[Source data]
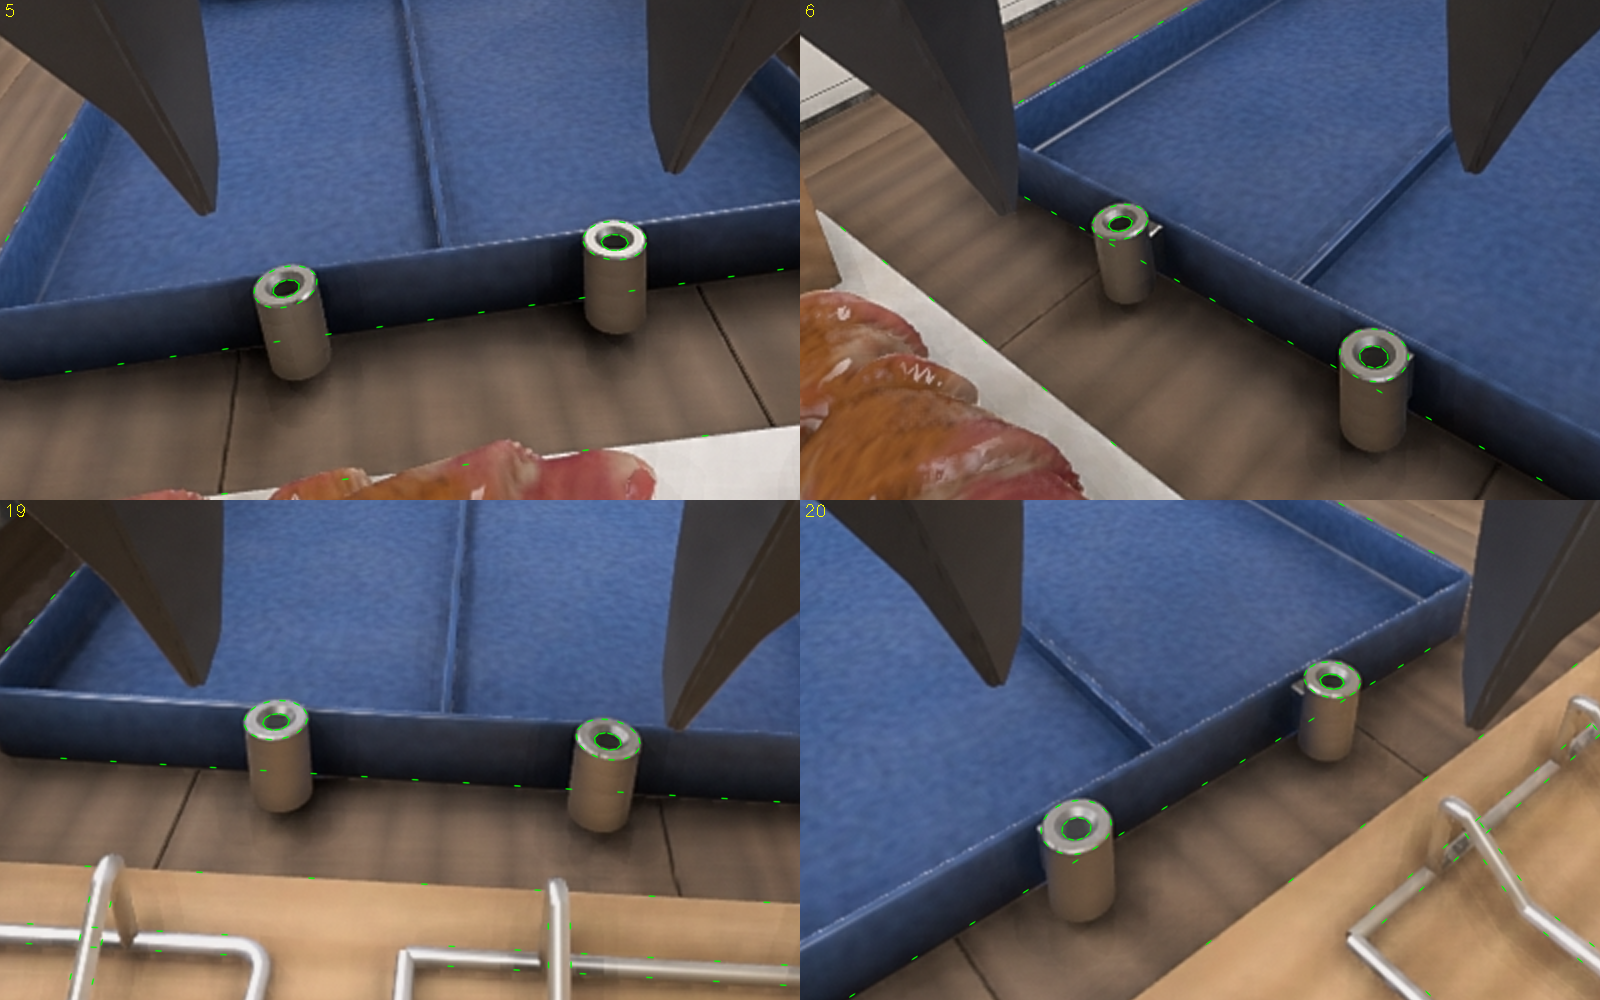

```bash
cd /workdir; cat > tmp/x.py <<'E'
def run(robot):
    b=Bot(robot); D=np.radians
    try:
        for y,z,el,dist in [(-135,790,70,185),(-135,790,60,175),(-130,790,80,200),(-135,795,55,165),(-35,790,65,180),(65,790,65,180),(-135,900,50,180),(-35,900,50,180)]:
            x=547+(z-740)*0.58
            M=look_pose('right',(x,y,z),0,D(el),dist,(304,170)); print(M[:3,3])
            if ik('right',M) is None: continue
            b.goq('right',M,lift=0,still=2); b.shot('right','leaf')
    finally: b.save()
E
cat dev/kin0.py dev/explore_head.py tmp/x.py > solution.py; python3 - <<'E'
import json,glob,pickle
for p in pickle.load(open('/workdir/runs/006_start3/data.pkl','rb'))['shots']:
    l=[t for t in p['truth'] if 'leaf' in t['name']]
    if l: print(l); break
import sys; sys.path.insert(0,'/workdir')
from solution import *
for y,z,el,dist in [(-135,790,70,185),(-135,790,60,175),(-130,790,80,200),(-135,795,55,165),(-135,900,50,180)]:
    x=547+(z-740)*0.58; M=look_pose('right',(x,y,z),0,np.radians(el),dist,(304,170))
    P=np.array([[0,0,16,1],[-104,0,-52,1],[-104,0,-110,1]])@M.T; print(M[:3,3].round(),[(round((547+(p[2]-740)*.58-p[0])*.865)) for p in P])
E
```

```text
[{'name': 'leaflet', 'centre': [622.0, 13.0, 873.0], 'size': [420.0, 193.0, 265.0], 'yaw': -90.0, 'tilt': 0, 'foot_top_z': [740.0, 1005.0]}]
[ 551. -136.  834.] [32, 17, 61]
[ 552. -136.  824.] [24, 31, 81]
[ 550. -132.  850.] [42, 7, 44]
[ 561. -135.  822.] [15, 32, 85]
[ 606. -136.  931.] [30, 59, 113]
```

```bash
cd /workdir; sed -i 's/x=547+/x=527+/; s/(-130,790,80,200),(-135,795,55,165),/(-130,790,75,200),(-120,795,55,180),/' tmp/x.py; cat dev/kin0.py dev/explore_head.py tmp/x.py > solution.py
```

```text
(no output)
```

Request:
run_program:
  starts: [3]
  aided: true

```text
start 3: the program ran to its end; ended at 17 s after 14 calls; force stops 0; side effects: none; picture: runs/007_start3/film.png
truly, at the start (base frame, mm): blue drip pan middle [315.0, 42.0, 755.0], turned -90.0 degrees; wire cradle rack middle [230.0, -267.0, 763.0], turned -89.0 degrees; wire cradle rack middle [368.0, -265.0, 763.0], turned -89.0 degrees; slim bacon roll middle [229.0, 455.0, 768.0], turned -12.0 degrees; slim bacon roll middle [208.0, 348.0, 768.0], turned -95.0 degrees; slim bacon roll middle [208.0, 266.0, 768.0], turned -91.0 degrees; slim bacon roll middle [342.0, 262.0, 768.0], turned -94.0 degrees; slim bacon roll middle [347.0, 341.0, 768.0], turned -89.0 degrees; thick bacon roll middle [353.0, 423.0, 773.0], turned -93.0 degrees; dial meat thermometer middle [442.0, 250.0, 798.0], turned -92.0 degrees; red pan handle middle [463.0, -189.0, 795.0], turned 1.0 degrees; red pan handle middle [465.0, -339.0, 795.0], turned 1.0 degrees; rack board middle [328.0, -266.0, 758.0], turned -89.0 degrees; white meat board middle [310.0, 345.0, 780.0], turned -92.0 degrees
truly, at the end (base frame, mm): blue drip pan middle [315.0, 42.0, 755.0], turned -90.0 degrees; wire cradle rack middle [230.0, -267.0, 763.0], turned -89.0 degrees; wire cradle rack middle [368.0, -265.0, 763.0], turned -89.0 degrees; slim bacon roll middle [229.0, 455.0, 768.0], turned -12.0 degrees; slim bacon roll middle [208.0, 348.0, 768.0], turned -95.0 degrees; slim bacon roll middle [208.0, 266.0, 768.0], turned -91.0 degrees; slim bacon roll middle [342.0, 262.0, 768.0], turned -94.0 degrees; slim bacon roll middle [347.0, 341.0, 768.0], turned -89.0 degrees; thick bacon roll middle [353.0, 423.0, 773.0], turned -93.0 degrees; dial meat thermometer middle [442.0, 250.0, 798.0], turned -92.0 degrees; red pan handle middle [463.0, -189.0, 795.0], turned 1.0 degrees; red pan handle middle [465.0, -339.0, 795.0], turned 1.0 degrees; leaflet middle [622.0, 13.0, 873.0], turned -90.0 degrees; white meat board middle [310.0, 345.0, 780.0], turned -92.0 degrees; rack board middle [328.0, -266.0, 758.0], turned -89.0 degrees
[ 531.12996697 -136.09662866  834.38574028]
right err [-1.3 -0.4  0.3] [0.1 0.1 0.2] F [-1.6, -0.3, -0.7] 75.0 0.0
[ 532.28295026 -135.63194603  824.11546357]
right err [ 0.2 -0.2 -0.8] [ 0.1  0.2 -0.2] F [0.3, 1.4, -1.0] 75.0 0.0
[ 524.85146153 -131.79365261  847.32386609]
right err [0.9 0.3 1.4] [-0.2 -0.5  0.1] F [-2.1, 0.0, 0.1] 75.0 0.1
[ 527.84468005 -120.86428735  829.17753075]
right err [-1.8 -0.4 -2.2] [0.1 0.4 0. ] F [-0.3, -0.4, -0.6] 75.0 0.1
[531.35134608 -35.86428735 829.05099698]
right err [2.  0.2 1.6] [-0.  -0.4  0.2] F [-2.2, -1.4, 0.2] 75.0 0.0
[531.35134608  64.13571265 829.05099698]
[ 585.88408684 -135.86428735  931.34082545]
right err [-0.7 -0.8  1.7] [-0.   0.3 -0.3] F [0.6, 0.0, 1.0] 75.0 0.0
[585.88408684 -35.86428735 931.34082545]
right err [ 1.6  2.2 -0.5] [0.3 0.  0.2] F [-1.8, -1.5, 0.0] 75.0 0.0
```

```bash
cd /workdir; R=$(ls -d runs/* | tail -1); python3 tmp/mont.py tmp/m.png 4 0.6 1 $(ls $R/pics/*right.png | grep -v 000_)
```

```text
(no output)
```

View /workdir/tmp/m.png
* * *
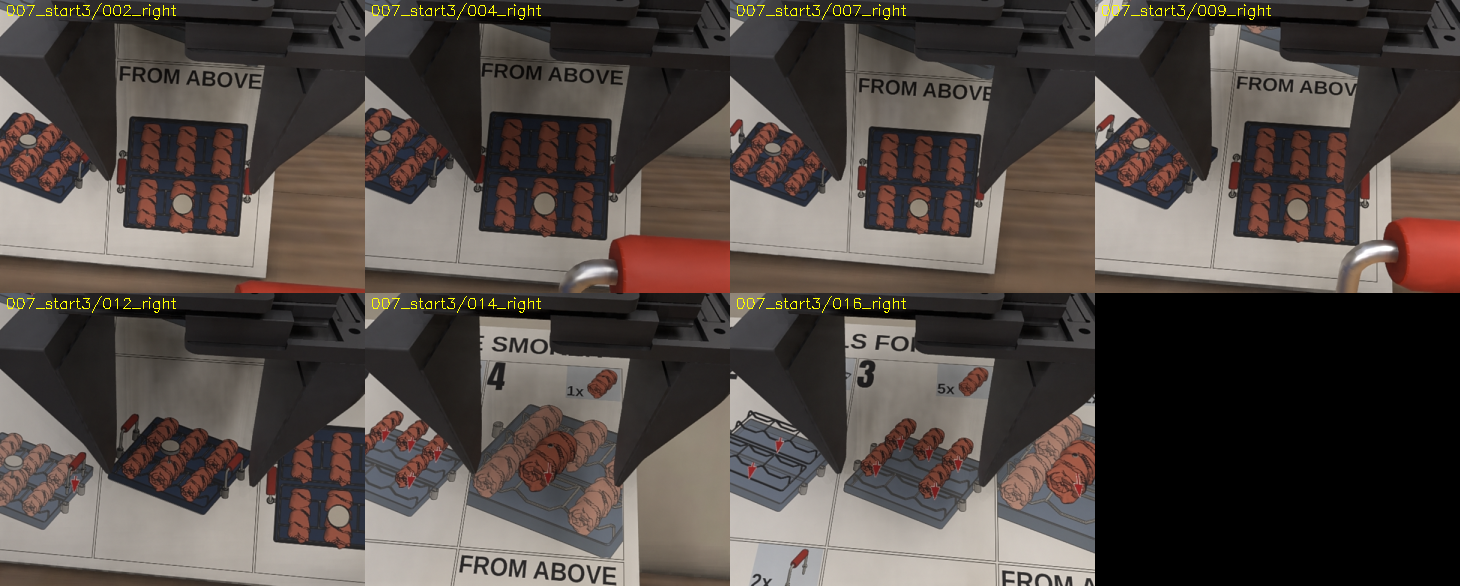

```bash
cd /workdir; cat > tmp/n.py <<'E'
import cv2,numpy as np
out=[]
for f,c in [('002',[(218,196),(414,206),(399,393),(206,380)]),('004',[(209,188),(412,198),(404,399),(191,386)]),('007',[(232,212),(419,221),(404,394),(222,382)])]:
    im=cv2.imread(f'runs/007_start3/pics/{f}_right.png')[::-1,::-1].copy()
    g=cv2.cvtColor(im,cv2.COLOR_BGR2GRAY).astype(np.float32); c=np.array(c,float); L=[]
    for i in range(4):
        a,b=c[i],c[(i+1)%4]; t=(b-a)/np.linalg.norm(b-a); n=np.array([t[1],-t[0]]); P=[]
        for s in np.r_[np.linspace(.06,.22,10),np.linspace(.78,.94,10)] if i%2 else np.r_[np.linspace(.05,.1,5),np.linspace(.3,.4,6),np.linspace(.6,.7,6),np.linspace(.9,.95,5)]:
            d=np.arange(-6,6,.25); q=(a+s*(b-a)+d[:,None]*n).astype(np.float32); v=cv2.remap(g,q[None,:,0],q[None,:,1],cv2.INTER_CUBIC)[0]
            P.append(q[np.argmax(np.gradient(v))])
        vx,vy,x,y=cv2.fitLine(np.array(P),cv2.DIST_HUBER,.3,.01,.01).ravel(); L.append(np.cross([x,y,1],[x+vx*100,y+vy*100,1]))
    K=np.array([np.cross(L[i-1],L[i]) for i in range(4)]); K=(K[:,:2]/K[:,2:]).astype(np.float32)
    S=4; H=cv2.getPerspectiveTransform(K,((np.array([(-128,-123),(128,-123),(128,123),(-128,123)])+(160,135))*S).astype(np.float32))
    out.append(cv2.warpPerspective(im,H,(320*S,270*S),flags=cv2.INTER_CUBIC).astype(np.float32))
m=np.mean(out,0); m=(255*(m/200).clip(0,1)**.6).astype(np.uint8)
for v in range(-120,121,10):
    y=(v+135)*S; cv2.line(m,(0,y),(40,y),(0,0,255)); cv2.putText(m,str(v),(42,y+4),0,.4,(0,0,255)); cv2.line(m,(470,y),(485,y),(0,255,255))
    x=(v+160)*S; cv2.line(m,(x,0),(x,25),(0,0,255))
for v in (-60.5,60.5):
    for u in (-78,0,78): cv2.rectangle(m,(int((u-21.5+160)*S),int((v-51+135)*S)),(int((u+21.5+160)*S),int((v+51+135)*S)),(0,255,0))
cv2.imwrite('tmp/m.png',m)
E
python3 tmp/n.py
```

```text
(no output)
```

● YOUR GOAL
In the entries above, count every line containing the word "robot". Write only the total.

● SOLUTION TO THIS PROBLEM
2